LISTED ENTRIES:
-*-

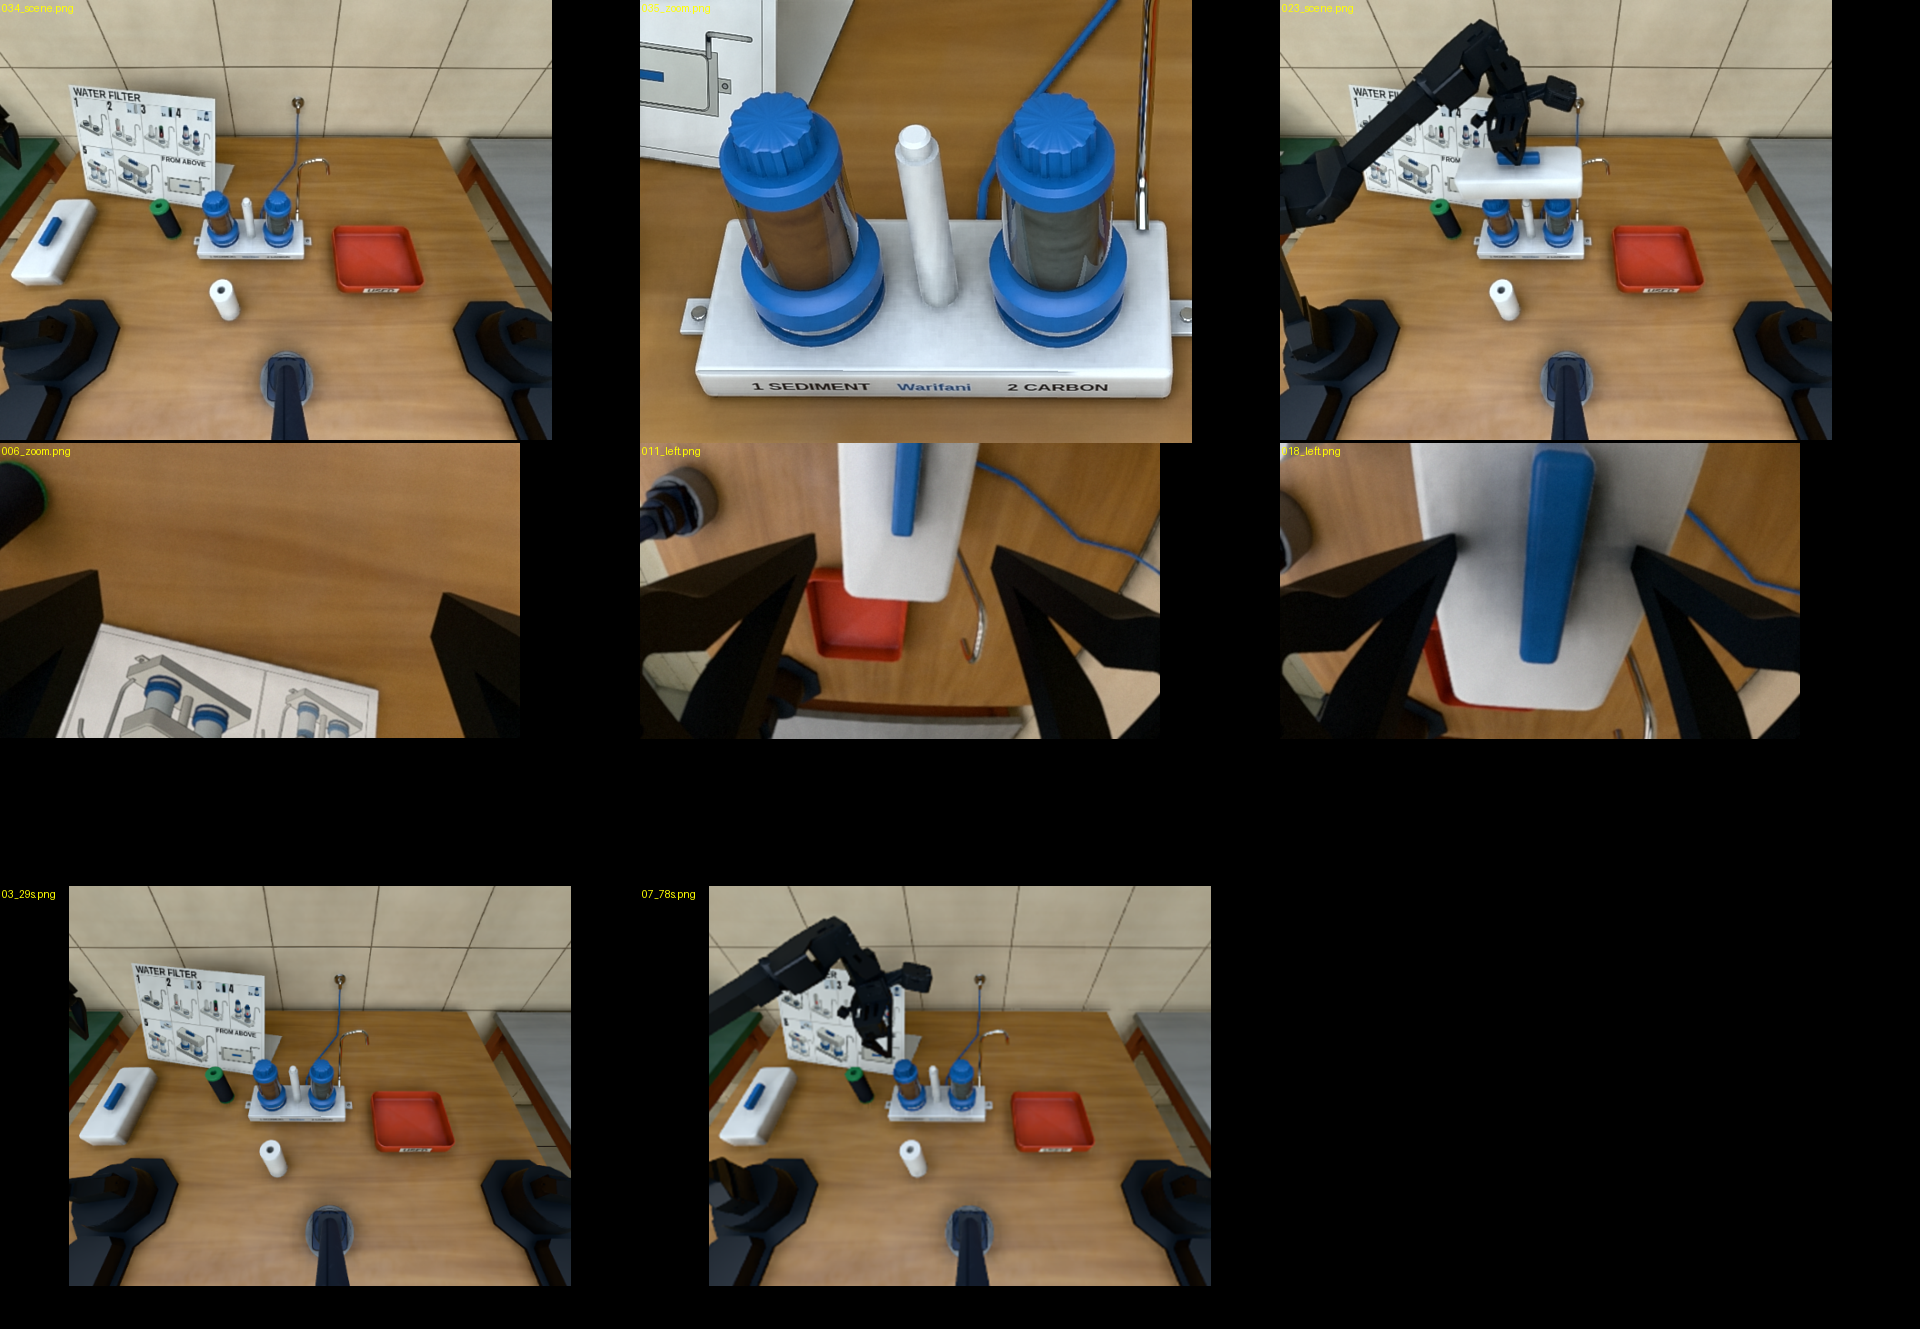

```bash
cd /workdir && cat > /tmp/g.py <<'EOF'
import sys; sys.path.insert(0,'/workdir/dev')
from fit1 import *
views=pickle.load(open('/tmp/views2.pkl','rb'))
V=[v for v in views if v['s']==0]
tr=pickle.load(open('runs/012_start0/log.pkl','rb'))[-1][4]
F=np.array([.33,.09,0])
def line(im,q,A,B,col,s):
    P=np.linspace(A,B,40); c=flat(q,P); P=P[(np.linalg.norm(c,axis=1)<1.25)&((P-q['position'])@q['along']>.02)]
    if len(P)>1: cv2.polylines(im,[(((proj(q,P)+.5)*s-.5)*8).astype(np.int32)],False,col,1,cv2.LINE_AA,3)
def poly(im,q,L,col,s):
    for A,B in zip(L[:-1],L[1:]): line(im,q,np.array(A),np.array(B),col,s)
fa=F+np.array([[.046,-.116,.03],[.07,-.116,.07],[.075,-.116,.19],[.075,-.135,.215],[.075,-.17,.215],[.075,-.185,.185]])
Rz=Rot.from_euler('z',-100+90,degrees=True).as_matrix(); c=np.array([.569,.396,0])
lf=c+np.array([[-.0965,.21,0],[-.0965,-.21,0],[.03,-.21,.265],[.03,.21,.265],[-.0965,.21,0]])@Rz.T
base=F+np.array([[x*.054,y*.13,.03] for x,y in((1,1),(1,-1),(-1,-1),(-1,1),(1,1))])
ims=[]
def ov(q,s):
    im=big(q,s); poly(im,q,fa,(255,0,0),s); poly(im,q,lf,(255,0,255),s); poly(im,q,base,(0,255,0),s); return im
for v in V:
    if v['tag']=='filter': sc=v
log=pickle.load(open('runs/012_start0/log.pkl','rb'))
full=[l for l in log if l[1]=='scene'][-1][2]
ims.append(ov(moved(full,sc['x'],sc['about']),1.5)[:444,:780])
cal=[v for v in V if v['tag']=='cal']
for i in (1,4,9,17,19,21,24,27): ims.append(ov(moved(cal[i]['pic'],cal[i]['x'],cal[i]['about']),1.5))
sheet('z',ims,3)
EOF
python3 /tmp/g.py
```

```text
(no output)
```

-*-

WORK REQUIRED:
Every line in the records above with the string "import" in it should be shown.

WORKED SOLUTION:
import sys; sys.path.insert(0,'/workdir/dev')
from fit1 import *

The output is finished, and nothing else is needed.